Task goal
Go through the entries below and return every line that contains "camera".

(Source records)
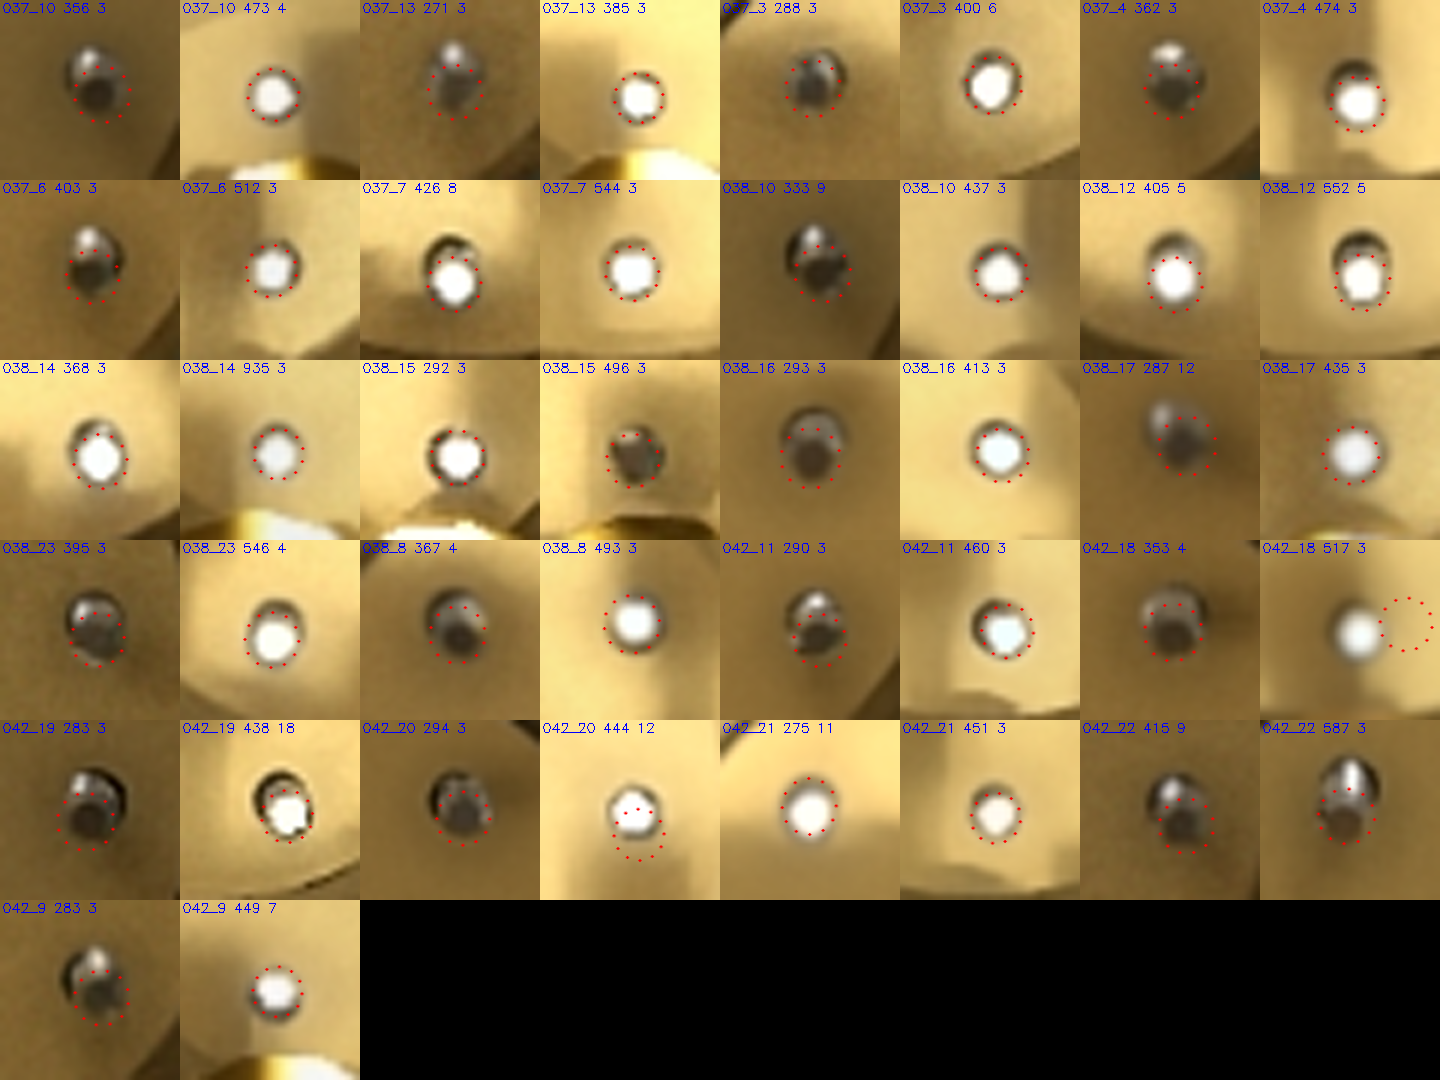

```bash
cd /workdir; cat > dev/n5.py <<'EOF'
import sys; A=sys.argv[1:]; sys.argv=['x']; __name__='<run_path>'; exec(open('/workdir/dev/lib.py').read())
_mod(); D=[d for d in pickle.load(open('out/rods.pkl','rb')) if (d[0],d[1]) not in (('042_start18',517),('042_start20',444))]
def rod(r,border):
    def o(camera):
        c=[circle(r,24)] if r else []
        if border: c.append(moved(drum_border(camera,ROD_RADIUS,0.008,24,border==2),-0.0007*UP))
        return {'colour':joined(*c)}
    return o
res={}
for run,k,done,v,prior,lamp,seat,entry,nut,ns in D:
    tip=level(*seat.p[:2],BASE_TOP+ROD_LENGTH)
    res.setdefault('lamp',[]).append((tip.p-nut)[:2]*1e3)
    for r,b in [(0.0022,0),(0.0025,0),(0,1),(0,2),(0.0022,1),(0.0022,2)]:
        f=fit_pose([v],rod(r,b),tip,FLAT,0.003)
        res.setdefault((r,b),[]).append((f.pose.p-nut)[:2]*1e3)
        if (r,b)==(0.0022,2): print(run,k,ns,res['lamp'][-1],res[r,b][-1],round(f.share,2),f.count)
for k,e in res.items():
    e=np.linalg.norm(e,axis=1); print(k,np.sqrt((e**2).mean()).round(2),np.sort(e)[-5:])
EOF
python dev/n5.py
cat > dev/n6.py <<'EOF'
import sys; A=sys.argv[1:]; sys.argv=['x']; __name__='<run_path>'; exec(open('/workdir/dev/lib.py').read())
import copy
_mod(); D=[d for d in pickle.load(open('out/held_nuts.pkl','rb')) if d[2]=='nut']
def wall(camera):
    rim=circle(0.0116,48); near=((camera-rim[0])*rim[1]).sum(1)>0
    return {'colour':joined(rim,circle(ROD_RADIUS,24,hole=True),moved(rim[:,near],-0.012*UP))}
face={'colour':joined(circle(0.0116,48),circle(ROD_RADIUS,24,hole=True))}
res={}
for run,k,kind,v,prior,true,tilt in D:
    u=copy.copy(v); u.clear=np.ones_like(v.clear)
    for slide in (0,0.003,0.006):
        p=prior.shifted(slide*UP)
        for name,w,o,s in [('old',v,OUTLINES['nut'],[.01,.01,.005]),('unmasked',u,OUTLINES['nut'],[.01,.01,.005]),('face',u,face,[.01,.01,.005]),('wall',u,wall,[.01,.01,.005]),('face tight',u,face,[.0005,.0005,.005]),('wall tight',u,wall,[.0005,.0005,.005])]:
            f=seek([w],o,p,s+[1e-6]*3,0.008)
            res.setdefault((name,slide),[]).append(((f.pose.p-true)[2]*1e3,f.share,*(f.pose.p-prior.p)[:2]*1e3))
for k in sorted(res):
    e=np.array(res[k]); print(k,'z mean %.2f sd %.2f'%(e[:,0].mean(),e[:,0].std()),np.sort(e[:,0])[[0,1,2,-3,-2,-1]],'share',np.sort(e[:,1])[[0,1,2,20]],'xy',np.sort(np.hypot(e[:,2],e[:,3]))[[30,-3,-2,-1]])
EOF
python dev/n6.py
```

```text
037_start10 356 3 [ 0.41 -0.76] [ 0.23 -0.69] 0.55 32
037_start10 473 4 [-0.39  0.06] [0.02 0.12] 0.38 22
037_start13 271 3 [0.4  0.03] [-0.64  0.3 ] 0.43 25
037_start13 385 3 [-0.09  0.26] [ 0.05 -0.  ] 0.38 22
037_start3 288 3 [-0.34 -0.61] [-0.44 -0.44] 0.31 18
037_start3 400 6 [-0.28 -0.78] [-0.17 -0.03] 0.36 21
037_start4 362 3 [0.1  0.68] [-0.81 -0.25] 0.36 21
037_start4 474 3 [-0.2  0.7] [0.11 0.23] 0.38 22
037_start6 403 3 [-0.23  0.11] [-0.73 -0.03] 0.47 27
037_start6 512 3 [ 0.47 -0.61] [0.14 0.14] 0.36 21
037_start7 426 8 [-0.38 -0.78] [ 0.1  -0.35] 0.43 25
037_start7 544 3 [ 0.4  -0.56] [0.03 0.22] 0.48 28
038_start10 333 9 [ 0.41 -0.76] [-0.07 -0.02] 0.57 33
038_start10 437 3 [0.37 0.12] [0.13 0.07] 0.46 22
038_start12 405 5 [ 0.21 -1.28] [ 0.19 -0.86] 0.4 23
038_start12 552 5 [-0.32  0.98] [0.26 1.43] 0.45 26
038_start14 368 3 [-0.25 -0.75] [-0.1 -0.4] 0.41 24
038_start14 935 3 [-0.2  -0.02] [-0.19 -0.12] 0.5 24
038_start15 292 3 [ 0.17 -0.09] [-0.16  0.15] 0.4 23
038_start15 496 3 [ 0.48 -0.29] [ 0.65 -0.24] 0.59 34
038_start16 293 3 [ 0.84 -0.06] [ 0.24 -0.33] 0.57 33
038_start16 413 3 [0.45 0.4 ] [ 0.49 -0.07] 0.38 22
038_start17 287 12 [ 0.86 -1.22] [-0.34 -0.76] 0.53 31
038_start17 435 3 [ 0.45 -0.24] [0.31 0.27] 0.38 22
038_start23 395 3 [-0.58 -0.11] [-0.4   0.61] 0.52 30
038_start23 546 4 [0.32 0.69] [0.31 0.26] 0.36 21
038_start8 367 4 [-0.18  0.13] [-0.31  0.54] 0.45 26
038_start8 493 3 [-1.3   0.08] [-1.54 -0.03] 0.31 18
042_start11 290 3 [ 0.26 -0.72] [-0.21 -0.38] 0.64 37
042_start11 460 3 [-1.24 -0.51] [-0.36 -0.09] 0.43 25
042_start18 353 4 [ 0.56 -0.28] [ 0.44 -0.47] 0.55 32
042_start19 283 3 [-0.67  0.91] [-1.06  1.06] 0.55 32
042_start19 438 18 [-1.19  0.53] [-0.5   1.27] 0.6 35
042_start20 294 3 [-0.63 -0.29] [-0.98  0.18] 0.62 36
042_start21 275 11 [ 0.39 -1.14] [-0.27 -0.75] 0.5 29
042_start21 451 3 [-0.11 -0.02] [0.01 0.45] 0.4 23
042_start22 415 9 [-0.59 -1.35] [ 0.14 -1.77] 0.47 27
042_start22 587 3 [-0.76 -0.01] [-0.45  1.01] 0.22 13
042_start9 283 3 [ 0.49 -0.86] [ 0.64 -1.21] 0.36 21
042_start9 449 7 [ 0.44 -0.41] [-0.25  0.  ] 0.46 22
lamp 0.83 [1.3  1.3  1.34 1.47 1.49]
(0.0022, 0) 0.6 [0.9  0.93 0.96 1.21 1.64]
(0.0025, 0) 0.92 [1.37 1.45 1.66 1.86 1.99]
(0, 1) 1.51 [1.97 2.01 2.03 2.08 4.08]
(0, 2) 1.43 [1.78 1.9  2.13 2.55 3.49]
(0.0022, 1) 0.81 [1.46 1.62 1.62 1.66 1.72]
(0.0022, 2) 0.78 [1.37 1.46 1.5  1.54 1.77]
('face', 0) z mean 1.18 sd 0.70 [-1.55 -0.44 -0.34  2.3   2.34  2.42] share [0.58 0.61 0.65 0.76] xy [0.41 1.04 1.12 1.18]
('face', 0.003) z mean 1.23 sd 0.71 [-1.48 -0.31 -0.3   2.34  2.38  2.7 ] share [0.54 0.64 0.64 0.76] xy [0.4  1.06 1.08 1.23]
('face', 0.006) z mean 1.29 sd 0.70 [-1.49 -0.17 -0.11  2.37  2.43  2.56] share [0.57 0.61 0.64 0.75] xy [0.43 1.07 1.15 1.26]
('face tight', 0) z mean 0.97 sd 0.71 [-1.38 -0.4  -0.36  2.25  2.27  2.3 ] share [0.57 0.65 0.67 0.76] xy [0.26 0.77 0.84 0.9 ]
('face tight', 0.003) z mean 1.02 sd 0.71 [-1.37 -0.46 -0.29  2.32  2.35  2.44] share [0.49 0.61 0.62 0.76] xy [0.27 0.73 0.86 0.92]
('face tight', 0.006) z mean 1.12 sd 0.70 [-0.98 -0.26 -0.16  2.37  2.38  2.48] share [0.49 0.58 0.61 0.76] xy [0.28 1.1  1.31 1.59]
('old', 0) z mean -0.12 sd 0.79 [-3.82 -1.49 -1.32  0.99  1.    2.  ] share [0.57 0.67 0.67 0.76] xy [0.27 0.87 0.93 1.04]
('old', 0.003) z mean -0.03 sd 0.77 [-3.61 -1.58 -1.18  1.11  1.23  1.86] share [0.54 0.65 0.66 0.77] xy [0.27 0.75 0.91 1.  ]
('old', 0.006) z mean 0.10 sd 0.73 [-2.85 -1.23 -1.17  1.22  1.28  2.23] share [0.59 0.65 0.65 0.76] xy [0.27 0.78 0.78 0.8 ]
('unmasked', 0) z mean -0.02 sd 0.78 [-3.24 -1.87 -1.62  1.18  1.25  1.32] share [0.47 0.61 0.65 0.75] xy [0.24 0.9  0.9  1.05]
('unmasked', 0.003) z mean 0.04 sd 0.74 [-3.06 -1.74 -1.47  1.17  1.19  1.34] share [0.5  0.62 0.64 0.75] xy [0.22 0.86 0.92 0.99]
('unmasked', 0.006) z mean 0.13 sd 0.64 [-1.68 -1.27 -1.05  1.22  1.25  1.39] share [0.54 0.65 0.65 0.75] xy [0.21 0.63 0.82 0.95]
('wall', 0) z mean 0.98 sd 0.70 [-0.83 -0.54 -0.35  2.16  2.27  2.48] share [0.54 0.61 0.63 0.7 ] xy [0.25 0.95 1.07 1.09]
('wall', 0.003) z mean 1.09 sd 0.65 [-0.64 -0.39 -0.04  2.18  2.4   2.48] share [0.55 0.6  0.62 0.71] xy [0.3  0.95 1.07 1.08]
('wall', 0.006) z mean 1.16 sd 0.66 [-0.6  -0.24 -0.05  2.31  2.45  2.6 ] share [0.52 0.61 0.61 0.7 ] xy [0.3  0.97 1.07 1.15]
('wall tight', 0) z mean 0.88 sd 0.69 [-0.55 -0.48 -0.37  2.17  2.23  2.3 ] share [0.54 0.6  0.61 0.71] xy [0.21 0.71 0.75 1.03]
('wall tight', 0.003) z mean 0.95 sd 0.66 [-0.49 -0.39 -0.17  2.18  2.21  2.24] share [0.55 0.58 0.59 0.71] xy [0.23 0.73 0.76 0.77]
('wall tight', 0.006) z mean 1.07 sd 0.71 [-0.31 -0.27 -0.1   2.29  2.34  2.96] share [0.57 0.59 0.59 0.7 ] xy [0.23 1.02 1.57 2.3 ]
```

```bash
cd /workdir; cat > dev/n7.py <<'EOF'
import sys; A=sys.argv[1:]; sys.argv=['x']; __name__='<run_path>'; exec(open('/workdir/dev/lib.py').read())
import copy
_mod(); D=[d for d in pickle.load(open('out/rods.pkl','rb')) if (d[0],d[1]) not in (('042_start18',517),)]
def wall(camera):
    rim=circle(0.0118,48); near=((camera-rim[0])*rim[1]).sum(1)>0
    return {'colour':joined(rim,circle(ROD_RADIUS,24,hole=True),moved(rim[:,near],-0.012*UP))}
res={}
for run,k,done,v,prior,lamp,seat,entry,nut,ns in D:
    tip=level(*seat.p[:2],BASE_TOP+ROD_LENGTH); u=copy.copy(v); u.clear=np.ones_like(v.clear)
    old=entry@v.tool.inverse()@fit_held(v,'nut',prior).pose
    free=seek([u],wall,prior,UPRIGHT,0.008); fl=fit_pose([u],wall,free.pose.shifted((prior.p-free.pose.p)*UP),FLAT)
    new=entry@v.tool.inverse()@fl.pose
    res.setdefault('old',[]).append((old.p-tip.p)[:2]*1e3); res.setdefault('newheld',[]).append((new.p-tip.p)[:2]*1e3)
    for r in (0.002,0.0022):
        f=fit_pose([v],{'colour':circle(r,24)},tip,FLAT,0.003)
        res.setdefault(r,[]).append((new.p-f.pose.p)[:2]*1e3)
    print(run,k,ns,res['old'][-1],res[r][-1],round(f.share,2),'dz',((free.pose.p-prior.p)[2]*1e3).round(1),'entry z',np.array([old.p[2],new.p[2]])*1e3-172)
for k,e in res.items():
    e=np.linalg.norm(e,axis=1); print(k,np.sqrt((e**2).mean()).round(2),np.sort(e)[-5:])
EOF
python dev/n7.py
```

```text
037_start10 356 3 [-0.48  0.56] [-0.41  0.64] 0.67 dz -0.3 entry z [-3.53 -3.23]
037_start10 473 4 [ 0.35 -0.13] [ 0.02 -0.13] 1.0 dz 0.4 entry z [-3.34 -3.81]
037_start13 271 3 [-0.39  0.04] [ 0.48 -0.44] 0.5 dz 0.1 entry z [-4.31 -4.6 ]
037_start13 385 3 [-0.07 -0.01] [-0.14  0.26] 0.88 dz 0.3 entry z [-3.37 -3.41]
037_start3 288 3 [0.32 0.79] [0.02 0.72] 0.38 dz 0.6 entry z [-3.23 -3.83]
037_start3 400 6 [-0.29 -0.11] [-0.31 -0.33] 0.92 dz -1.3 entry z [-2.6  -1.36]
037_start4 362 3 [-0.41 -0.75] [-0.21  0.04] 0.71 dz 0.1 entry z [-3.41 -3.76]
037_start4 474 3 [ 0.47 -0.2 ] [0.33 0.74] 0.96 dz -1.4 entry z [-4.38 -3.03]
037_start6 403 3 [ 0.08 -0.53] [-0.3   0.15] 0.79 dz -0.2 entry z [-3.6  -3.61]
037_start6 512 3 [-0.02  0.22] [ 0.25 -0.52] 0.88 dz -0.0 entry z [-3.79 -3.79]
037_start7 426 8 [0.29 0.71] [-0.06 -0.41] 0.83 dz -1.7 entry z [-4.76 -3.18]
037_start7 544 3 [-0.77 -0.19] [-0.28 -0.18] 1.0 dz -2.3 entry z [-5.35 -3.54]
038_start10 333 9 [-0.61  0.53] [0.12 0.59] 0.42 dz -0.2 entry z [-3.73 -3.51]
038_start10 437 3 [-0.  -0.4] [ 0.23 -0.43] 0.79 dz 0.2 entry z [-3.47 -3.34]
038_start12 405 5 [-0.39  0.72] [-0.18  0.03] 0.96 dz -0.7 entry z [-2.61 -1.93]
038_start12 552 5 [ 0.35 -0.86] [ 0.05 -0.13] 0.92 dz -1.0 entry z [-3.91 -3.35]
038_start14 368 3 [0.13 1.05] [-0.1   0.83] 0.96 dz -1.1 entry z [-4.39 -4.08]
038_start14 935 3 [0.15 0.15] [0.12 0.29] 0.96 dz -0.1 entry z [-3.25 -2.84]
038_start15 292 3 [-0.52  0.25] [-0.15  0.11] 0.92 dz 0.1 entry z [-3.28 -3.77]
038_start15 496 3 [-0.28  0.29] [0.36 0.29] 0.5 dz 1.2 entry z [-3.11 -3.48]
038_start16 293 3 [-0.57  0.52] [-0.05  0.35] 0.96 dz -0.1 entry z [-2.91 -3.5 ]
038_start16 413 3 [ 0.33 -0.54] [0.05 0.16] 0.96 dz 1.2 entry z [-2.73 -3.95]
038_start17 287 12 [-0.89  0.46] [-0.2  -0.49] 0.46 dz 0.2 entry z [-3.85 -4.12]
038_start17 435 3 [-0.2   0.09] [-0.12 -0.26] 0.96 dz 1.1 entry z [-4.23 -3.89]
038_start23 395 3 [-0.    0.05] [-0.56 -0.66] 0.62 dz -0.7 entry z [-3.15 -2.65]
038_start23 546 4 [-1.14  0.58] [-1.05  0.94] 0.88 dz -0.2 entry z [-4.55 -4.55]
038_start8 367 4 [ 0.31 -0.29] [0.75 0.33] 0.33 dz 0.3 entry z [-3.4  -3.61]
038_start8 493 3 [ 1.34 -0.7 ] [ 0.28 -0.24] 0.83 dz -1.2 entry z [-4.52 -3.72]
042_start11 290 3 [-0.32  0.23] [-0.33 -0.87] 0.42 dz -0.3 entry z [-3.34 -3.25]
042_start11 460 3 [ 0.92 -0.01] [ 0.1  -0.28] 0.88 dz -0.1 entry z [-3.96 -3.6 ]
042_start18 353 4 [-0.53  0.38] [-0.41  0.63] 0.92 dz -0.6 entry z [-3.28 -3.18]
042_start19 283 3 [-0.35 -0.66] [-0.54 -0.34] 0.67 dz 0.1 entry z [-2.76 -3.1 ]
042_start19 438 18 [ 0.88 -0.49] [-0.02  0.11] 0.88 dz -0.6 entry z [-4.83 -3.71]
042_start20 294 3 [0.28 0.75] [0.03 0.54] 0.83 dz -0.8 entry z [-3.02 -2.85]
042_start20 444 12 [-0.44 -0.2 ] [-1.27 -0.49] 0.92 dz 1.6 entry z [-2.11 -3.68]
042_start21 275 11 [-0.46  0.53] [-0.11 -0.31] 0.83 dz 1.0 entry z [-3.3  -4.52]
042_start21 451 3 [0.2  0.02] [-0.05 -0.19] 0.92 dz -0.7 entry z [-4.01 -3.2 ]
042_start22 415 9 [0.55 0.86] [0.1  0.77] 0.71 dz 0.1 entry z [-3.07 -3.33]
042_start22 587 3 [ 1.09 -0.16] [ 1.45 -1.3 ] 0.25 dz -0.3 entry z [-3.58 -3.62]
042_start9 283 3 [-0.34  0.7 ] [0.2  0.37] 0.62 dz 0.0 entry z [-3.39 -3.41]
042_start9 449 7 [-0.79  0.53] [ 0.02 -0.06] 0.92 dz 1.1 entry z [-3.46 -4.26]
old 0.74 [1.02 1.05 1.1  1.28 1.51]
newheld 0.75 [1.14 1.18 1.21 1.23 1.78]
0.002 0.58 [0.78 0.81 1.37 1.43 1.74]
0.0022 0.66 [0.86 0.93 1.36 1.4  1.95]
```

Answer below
    def o(camera):
        if border: c.append(moved(drum_border(camera,ROD_RADIUS,0.008,24,border==2),-0.0007*UP))
def wall(camera):
    rim=circle(0.0116,48); near=((camera-rim[0])*rim[1]).sum(1)>0
def wall(camera):
    rim=circle(0.0118,48); near=((camera-rim[0])*rim[1]).sum(1)>0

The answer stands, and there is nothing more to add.